The Raspberry Pi can be an ideal Home Automation host that lets people use web interfaces or mobile apps to control devices via the USB Z-Wave controller.  I recommend using the Raspberry Pi 3 as a control device because it has the most capacity headroom.  

The picture at the right is a Raspberry Pi V1 Running Domoticz Home Automation software with a Z-Wave USB control dongle and a PiFace digital I/O daughter board.


A Z-Wave stick control dozens of wireless devices.  The PiFace Digital I/O daughter-board supports direct connection of up to 8 digital input and 8 digital output devices.

About Domoticz

Domoticz is an open source Home Automation dashboard that can be installed on a Raspberry Pi.  It is one of several automation platforms that run on the Raspberry Pi under Linux. Domoticz supports dozens of automation hardware controllers, Z-Wave, hardware boards, LAN based controllers, etc. Each controller can manage one or multiple individual devices, depending on the controller type and the device type.it.  Each device can have multiple switches, monitors, outputs or inputs.

Domoticz provides a web interface that can configure new hardware (controllers), identify associated devices and their features.  Those mappings are then managed and controlled through a set of dashboards.

Main Menu

The Domoticz consists of 3 main parts

1. Setup: The main utility menu with some interesting sub menus.
1. Hardware: Attached controllers like the ZWave USB stick or a PiFace.
2. Devices: Controlled endpoints like switches and utility monitors.
2. Configured Devices
1. Switches: Exactly what it sounds like
2. Temperature: Thermometers.
3. Weather: Weather stations
4. Utility: power and current monitoring
3. Dashboard: Unified view across types

Installation Preconditions

1. You have a Raspberry Pi running the standard Raspberry Pi O/S.  I installed the full version mostly because I'm too lazy to put together the thinnest custom pac
2. kage needed.
3. You have a Z-Wave controller stick or add on board for the Raspberry Pi.
4. Your Z-Wave controller is paired with one or more devices.  There are instructions online that show how to pair devices with out using a computer. 
5. Your Raspberry Pi has an internet connection that can be used to install and update software.
6. Your Raspberry Pi has had all updates installed.
7. Decide if you want the Raspberry Pi to use static or dynamic IP addresses.  The Domoticz  wiki recommends static IPs to make the web UI easier to find.  The system will work with either.

Installing Domoticz

I tend to use an HDMI display for this but you could do everything through SSH or command line instead. You need to know the Raspberry Pi's IP address.  Either set a static IP, use some type of dynamic DNS or look up the address on the screen hooked to the Pi's HDMI port. 

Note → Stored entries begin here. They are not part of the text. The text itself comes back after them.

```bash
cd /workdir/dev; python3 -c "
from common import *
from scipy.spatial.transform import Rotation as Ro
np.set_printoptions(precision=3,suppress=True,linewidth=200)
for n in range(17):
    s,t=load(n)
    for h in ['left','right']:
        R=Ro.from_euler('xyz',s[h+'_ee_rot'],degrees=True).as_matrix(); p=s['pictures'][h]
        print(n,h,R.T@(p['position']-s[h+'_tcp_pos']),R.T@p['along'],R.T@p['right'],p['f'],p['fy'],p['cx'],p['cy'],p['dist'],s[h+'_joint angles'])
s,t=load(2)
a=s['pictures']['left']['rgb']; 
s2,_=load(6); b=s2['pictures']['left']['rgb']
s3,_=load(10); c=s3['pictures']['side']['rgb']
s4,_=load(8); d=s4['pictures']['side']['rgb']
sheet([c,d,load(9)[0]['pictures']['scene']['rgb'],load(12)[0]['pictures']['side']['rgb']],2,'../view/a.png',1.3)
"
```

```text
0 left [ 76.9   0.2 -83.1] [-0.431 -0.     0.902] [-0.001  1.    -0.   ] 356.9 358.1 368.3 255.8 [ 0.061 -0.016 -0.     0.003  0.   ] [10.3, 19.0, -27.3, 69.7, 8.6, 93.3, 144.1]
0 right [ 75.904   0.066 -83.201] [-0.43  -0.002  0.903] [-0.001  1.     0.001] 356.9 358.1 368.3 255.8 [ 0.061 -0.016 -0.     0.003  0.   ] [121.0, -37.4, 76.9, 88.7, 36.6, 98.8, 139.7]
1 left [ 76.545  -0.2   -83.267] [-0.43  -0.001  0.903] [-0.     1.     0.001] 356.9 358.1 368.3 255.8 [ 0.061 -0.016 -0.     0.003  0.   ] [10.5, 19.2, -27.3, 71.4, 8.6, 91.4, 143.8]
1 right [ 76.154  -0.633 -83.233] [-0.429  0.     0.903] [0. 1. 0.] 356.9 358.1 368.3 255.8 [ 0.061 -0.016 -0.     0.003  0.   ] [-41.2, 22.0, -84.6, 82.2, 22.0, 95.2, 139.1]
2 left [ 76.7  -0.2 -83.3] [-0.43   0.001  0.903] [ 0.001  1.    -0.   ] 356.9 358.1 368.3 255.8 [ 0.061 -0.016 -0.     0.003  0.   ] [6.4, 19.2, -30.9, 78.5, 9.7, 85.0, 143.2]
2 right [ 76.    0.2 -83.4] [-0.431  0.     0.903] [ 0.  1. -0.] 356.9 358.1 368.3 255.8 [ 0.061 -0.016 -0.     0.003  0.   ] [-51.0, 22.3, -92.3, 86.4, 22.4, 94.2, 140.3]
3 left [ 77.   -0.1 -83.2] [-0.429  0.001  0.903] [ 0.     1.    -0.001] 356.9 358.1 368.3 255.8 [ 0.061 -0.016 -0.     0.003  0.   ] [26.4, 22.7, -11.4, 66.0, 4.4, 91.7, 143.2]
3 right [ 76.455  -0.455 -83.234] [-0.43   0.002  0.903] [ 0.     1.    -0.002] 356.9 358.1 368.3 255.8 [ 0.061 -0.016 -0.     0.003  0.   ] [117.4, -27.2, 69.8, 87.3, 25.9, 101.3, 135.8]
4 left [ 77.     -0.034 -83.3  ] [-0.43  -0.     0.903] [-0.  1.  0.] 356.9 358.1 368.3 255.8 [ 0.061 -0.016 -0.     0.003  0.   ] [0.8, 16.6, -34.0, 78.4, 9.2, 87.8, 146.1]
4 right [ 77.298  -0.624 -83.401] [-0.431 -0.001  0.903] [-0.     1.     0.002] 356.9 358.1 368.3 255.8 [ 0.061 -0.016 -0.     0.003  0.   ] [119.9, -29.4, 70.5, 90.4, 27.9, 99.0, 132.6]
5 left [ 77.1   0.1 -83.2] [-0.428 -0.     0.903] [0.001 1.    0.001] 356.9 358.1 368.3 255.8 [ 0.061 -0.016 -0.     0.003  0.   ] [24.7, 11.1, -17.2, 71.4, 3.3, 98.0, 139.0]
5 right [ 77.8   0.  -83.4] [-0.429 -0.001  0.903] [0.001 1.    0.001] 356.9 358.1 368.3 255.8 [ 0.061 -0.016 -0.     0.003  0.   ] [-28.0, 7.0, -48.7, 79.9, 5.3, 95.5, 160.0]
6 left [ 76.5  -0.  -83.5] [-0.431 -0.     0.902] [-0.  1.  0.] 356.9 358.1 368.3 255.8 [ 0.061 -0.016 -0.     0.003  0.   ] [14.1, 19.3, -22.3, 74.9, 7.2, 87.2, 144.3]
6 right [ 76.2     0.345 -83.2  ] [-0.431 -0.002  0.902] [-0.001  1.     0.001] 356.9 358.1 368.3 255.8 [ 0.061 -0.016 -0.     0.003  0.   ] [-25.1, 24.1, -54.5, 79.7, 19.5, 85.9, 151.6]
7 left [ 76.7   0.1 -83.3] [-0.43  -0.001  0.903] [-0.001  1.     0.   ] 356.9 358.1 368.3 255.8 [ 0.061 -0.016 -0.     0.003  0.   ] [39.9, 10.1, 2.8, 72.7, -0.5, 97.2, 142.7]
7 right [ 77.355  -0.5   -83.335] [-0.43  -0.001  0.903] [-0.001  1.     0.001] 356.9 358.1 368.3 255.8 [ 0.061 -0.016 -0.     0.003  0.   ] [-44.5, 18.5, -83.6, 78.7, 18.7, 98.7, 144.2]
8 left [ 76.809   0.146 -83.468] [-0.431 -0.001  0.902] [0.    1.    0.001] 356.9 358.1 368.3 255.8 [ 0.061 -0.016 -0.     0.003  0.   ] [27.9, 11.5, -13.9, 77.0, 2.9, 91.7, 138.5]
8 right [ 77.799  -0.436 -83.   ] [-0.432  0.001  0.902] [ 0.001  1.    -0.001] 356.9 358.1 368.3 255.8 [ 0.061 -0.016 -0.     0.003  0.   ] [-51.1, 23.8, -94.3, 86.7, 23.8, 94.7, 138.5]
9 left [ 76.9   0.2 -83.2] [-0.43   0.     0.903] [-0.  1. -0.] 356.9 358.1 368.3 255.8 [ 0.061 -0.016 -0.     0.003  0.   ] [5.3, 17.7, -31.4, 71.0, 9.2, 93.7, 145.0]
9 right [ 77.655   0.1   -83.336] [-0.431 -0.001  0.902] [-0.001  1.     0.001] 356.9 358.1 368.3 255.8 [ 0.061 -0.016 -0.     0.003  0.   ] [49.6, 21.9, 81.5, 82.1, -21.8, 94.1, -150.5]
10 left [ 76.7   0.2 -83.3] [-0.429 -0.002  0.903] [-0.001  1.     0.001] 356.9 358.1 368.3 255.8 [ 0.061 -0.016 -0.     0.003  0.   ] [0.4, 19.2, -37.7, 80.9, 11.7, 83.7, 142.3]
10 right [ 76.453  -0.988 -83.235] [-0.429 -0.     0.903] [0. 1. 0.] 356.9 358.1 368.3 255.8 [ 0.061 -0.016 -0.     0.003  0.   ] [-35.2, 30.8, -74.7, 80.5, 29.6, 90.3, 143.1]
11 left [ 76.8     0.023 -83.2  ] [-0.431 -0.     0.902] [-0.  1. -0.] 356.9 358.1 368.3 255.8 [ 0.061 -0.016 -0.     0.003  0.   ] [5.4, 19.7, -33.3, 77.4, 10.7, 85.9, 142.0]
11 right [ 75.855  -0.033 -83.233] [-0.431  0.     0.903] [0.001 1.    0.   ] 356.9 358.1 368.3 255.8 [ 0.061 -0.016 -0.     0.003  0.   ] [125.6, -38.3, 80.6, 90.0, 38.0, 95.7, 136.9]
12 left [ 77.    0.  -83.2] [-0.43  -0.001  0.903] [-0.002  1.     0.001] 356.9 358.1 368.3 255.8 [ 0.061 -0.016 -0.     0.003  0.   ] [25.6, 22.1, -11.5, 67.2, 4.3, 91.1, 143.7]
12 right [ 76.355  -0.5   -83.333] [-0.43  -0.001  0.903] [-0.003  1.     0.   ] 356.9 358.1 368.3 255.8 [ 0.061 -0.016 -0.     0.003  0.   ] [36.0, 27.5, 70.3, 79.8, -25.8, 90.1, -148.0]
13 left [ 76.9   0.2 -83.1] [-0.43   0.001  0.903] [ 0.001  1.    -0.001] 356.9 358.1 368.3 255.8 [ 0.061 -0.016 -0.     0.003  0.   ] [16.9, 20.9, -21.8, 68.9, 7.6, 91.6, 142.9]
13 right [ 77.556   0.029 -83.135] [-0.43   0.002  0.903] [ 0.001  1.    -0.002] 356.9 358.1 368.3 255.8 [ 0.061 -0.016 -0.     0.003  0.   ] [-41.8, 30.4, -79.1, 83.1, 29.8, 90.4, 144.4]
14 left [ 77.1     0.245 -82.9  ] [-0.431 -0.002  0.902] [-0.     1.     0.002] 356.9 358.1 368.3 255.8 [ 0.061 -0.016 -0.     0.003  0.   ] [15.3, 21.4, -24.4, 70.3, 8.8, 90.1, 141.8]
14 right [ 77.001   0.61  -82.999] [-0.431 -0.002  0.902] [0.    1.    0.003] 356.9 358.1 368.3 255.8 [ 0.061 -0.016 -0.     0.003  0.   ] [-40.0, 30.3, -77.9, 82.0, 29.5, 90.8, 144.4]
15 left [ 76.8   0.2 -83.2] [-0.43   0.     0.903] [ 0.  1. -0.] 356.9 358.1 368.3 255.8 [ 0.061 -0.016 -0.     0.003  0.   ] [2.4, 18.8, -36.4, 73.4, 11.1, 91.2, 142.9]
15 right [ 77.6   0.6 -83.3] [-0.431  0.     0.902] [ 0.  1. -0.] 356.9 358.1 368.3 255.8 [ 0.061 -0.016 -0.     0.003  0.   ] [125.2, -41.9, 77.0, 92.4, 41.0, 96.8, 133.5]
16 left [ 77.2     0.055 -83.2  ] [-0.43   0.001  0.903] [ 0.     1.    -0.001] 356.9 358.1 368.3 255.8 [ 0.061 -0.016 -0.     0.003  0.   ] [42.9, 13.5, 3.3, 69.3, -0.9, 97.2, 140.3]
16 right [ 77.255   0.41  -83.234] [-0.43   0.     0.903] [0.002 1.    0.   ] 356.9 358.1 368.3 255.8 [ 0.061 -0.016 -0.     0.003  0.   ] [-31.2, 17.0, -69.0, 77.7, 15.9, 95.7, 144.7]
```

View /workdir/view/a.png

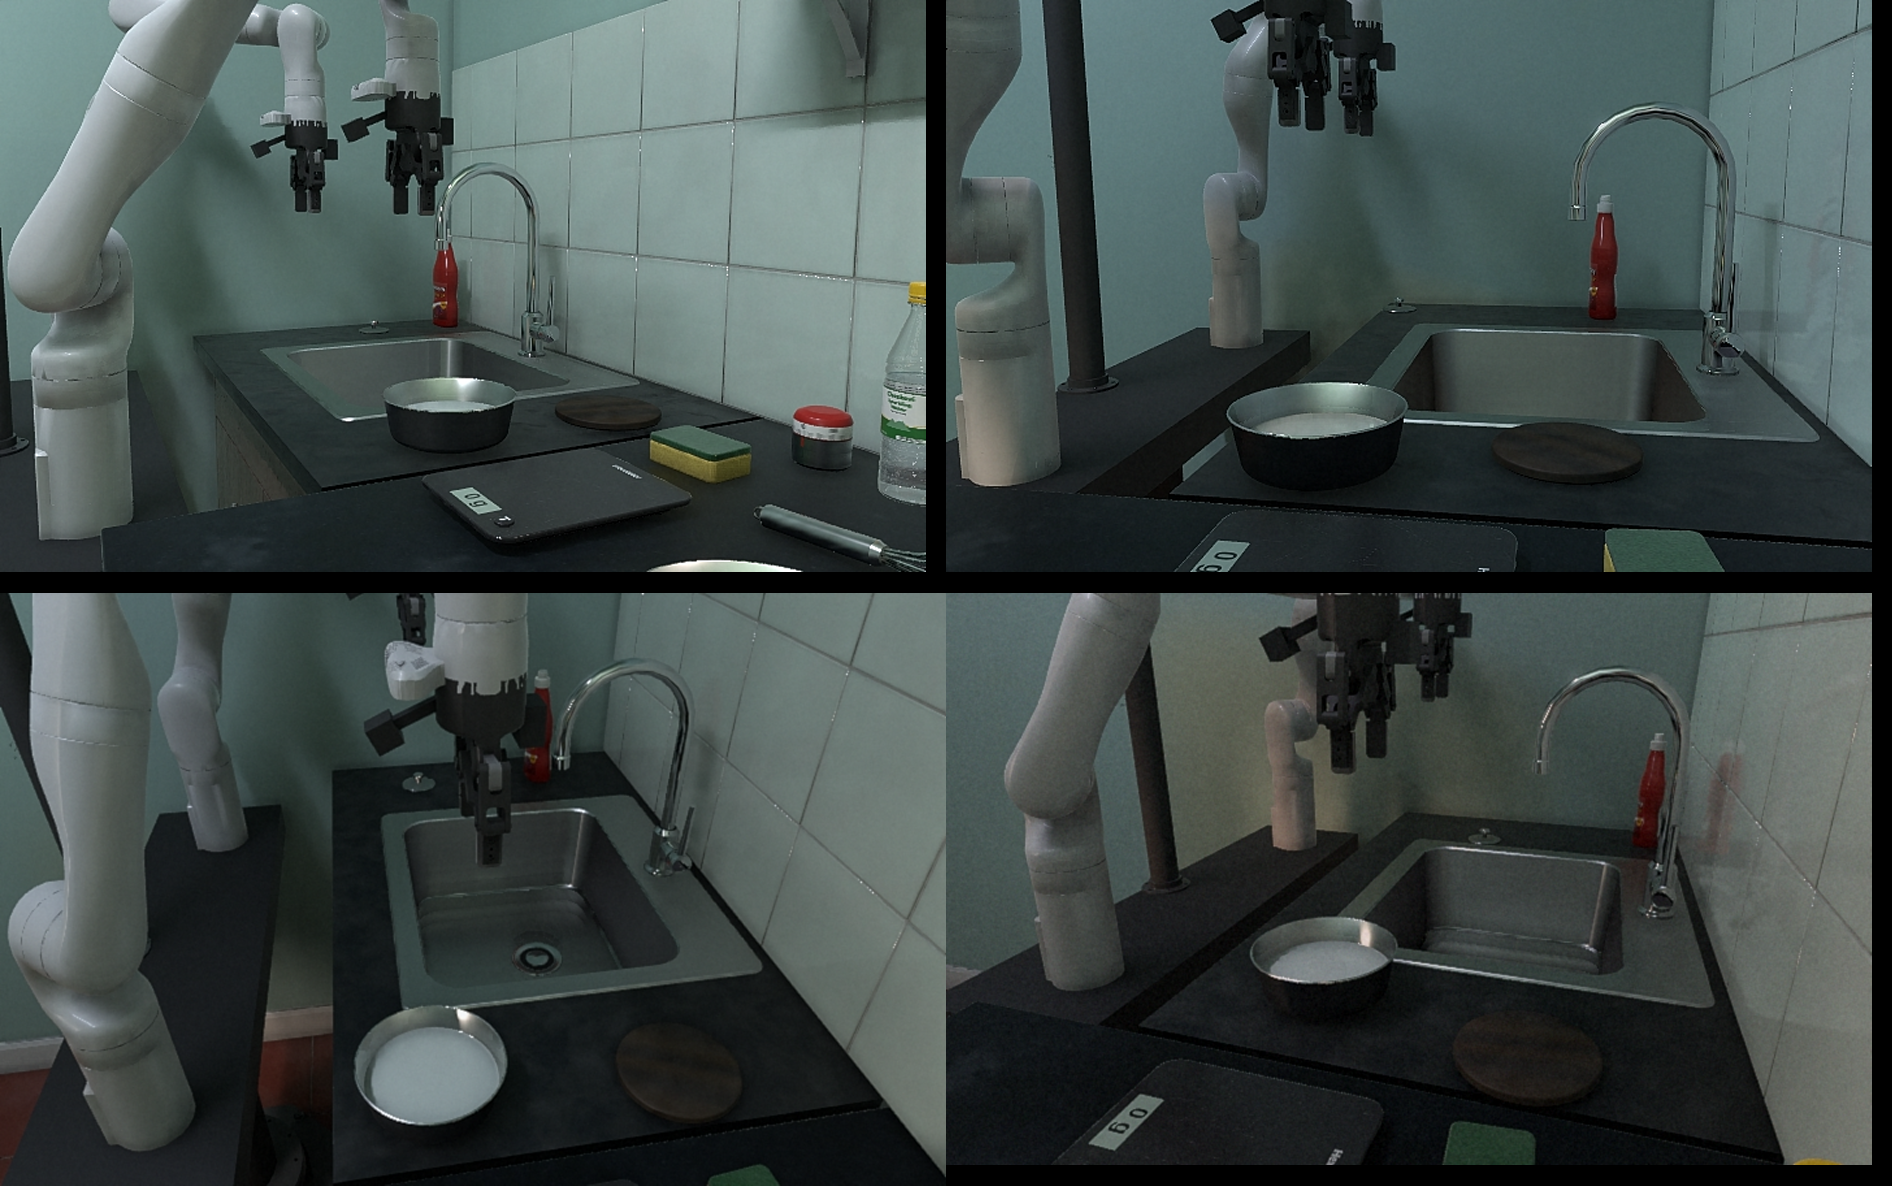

1. Plug the Z-Stick into a USB port on the Raspberry Pi.
1. The "first" Z-Stick is accessible via device /dev/ttyUSB0 .
2. Install Domoticz using the Domoticz project guide. Use "the easy way". The installer will most of the heavy lifting. You don't have to manually compile anything.
1. The recommended install command looks something like
   sudo curl -L install.domoticz.com | sudo bash
3. Record the URL provided at the end of the installation process. That is the web address of the Domoticz Admin page.
4. Connect to Domoticz using the address from you got at the end of the installation.   My Raspberry on a dynamic IP can currently reached with the following 
1. http://192.168.1.123:8080/#/Dashboard 

Configuring Z-Wave 

Hardware Controllers

Lets configure a Z-Wave stick hardware device in Domoticz and identify device nodes like switches and outlets.

• Connect to Domoticz with with your web browser using the URL found above.  Your screen should look like that:

• Click on the "setup your Hardware" link.

• Select "OpenZWave USB" for the "Type".
• Select "/dev/ttyUSB0 for the Z-Wave control device
• Enter an optional name

• You should see the ZWave Devices controller on the next page.  

• Click on the Setup button.

• This will take you to the "Nodes" screen where you can see devices controlled by this Z-Wave stick. The picture below shows two digital switches and their controller.  These particular switch "nodes" are multi-function. We will see later that they can measure power usage in addition to acting as switches.

Controlled Devices

We next add the switches and other controlled nodes to the their appropriate sections.

• Select the "Setup" menu and then "Devices" Setup-->Devices. or click on the Dashboard links.  Click on Devices if you see this screen.
  
• The next picture shows two switches with Power Meter and Voltage monitoring capability.  Functionality is enabled and disabled by clicking on the lightbulb icons on the left hand side

• Add the functions to the appropriate Domoticz panel, Switch, Temperature, Weather or Utility by clicking on the green arrow on the right hand side of that device's row.  Domoticz will automatically select the correct menu.  The green arrows will turn to blue arrows for functions/features that have been enabled in the GUI

• Enter the name of the device in the panel that pops up after clicking on the green arrow.I took the default settings in this picture.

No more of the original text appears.